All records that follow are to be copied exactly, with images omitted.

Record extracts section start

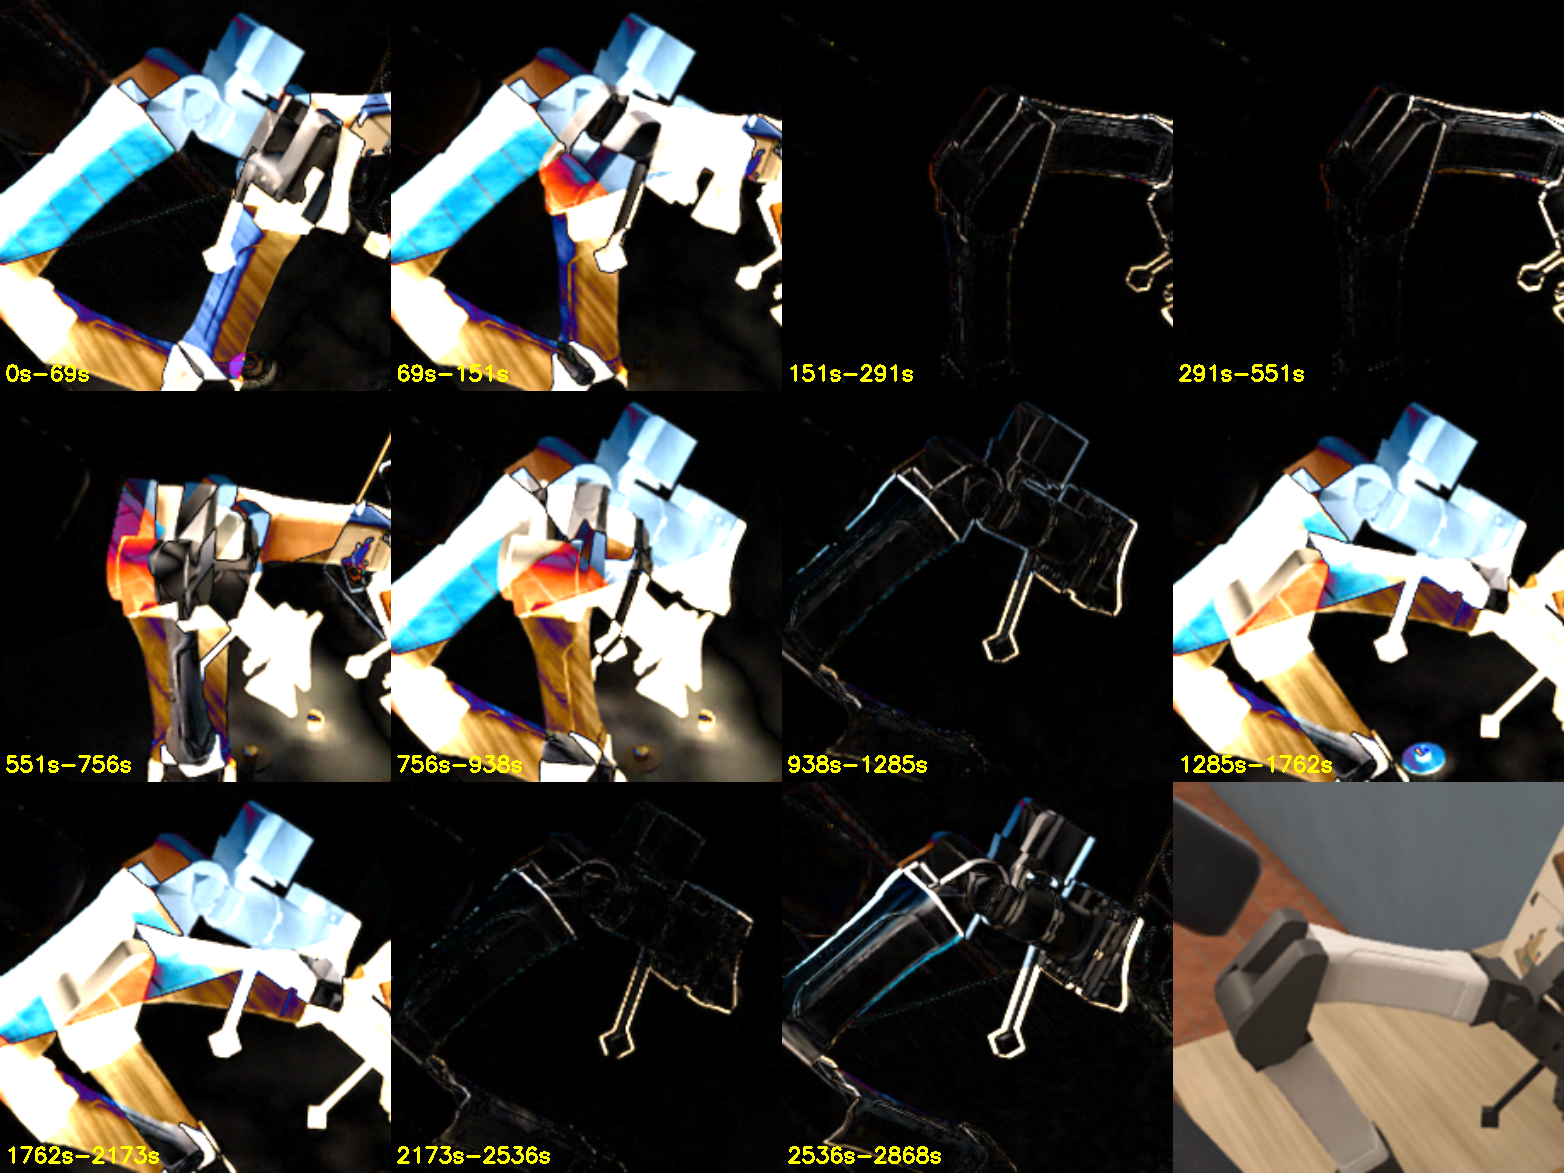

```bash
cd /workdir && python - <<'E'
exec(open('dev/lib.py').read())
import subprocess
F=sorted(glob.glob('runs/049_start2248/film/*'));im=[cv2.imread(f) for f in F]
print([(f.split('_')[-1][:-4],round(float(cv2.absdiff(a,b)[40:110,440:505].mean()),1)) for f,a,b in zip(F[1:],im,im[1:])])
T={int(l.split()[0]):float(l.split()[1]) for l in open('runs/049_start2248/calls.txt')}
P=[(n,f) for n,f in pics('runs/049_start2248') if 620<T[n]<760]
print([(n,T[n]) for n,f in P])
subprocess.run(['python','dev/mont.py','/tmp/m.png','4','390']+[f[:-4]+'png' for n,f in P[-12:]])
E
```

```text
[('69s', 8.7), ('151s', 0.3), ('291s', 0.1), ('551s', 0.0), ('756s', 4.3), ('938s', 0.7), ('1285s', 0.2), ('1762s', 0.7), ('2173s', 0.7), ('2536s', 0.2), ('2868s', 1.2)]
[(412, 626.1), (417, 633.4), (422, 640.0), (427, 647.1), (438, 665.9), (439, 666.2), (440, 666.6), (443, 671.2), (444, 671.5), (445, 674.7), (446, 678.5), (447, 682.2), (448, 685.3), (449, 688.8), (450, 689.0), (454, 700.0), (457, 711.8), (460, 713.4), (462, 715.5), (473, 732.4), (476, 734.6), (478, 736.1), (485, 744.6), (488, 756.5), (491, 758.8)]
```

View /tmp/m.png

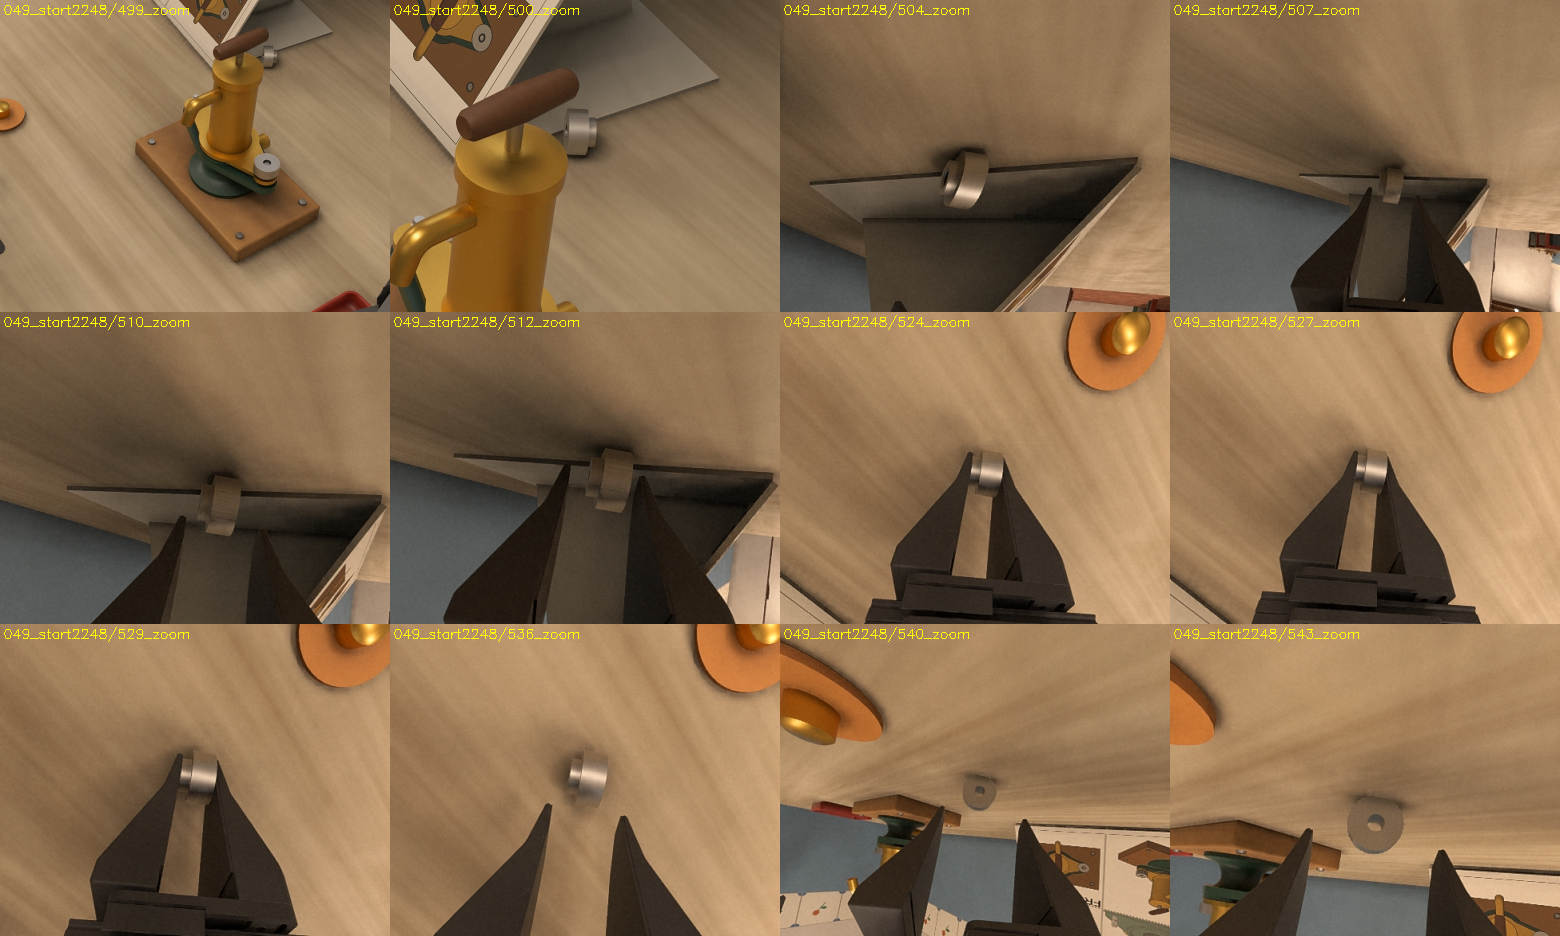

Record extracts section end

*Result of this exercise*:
```bash
cd /workdir && python - <<'E'
exec(open('dev/lib.py').read())
import subprocess
F=sorted(glob.glob('runs/049_start2248/film/*'));im=[cv2.imread(f) for f in F]
print([(f.split('_')[-1][:-4],round(float(cv2.absdiff(a,b)[40:110,440:505].mean()),1)) for f,a,b in zip(F[1:],im,im[1:])])
T={int(l.split()[0]):float(l.split()[1]) for l in open('runs/049_start2248/calls.txt')}
P=[(n,f) for n,f in pics('runs/049_start2248') if 620<T[n]<760]
print([(n,T[n]) for n,f in P])
subprocess.run(['python','dev/mont.py','/tmp/m.png','4','390']+[f[:-4]+'png' for n,f in P[-12:]])
E
```

```text
[('69s', 8.7), ('151s', 0.3), ('291s', 0.1), ('551s', 0.0), ('756s', 4.3), ('938s', 0.7), ('1285s', 0.2), ('1762s', 0.7), ('2173s', 0.7), ('2536s', 0.2), ('2868s', 1.2)]
[(412, 626.1), (417, 633.4), (422, 640.0), (427, 647.1), (438, 665.9), (439, 666.2), (440, 666.6), (443, 671.2), (444, 671.5), (445, 674.7), (446, 678.5), (447, 682.2), (448, 685.3), (449, 688.8), (450, 689.0), (454, 700.0), (457, 711.8), (460, 713.4), (462, 715.5), (473, 732.4), (476, 734.6), (478, 736.1), (485, 744.6), (488, 756.5), (491, 758.8)]
```

View /tmp/m.png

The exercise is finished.